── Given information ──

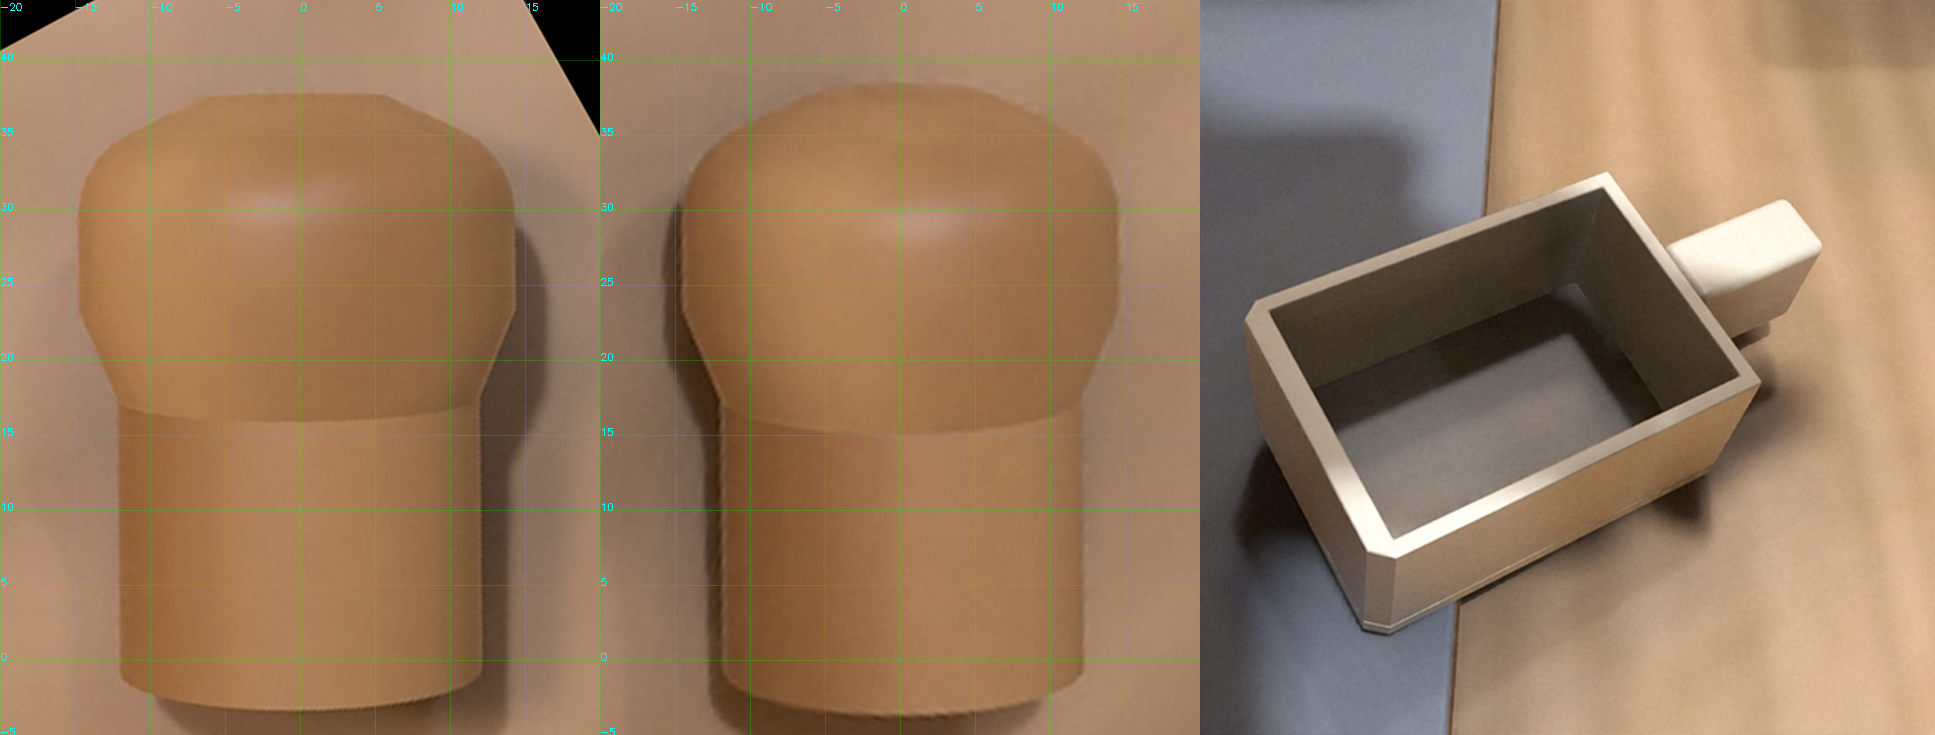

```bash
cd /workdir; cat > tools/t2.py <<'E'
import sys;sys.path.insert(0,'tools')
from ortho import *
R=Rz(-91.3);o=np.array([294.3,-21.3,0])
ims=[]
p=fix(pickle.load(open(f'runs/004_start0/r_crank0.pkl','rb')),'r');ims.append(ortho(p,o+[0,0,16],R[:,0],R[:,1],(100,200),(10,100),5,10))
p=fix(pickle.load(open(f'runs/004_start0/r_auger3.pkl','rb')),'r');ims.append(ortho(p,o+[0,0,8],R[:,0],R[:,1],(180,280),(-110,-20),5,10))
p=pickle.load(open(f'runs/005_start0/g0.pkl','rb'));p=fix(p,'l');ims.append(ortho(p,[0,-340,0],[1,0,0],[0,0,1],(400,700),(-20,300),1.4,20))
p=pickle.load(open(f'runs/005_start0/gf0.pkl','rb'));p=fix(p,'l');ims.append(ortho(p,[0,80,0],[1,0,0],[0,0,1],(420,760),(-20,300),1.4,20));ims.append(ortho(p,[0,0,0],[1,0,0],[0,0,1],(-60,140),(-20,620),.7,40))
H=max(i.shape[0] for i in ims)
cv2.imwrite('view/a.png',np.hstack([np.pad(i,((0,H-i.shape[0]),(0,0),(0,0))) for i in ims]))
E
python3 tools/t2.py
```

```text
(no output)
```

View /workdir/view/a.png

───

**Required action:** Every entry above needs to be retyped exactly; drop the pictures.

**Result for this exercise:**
```bash
cd /workdir; cat > tools/t2.py <<'E'
import sys;sys.path.insert(0,'tools')
from ortho import *
R=Rz(-91.3);o=np.array([294.3,-21.3,0])
ims=[]
p=fix(pickle.load(open(f'runs/004_start0/r_crank0.pkl','rb')),'r');ims.append(ortho(p,o+[0,0,16],R[:,0],R[:,1],(100,200),(10,100),5,10))
p=fix(pickle.load(open(f'runs/004_start0/r_auger3.pkl','rb')),'r');ims.append(ortho(p,o+[0,0,8],R[:,0],R[:,1],(180,280),(-110,-20),5,10))
p=pickle.load(open(f'runs/005_start0/g0.pkl','rb'));p=fix(p,'l');ims.append(ortho(p,[0,-340,0],[1,0,0],[0,0,1],(400,700),(-20,300),1.4,20))
p=pickle.load(open(f'runs/005_start0/gf0.pkl','rb'));p=fix(p,'l');ims.append(ortho(p,[0,80,0],[1,0,0],[0,0,1],(420,760),(-20,300),1.4,20));ims.append(ortho(p,[0,0,0],[1,0,0],[0,0,1],(-60,140),(-20,620),.7,40))
H=max(i.shape[0] for i in ims)
cv2.imwrite('view/a.png',np.hstack([np.pad(i,((0,H-i.shape[0]),(0,0),(0,0))) for i in ims]))
E
python3 tools/t2.py
```

```text
(no output)
```

View /workdir/view/a.png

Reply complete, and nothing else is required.